Together, the freshman class and the veteran transfers spent the 2023-24 NCAA season building a foundation for the program. Mindy and Paul McCord established the same fast-paced mentality and approach to defense that their Jacksonville teams once mastered.

South Florida hosted its first exhibition on Oct. 28, 2023, welcoming Division II powers Florida Southern and Saint Leo. Throughout the next year, the Bulls added as many talented teams as they could, hoping to replicate the challenges they’d face in their first season in Division I.

The Scottish National Team visited Tampa to battle South Florida in the spring of 2024. In the fall, the Bulls faced off against Florida, North Carolina, Maryland and Duke.

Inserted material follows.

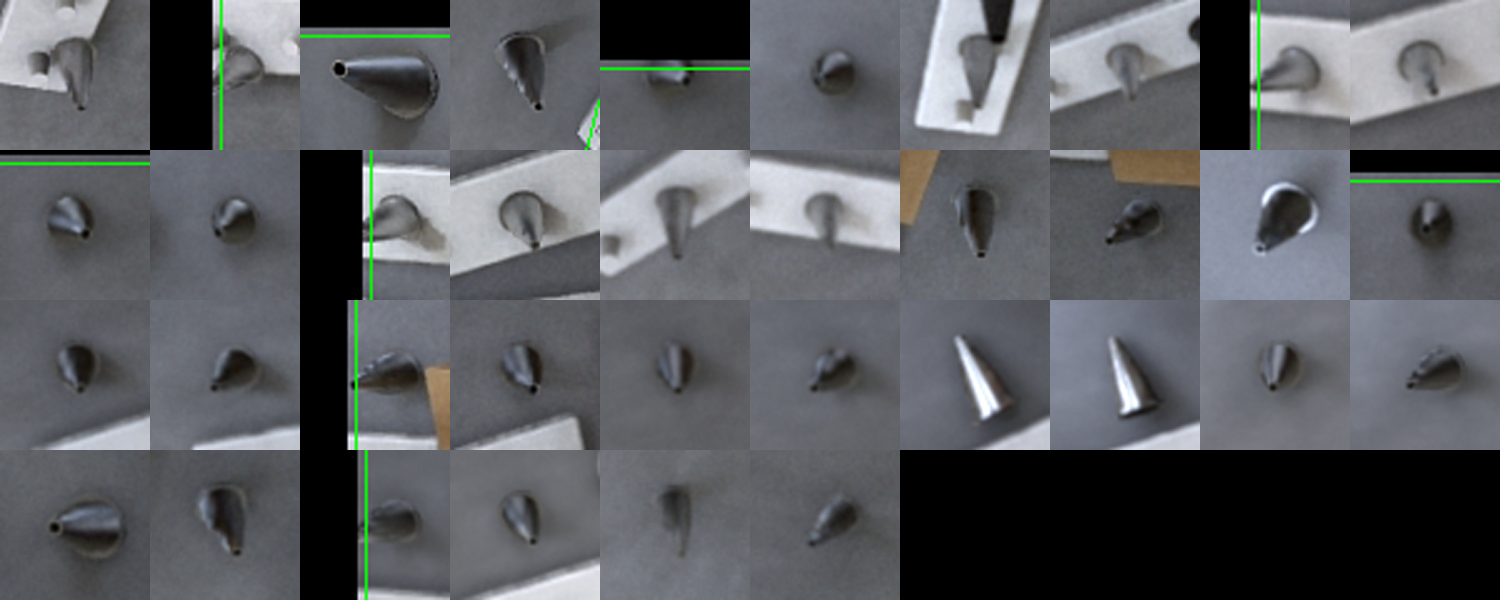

“We got plenty of experience and exposure to teach these kids how to win within our system in year one and do it with no bench at all,” Orashen said. “If we can figure that out, we are ready to make some power moves.”

South Florida was ready to take on its first season in 2025 but had an eye for the future. At a school that boasts nearly 50,000 students — and a robust athletic program that announced plans to build a 35,000-seat stadium that would be home to lacrosse — there was a belief that the South Florida women’s lacrosse program could, and will, grow more quickly than at Jacksonville.

“Mindy coached Jacksonville and made it a top 20 program in a matter of years,” Natoli said. “At USF, where we have a lot of resources, a supportive athletic facility and the support of the university, we’re going to build that even quicker here. It’s a recipe for greatness.”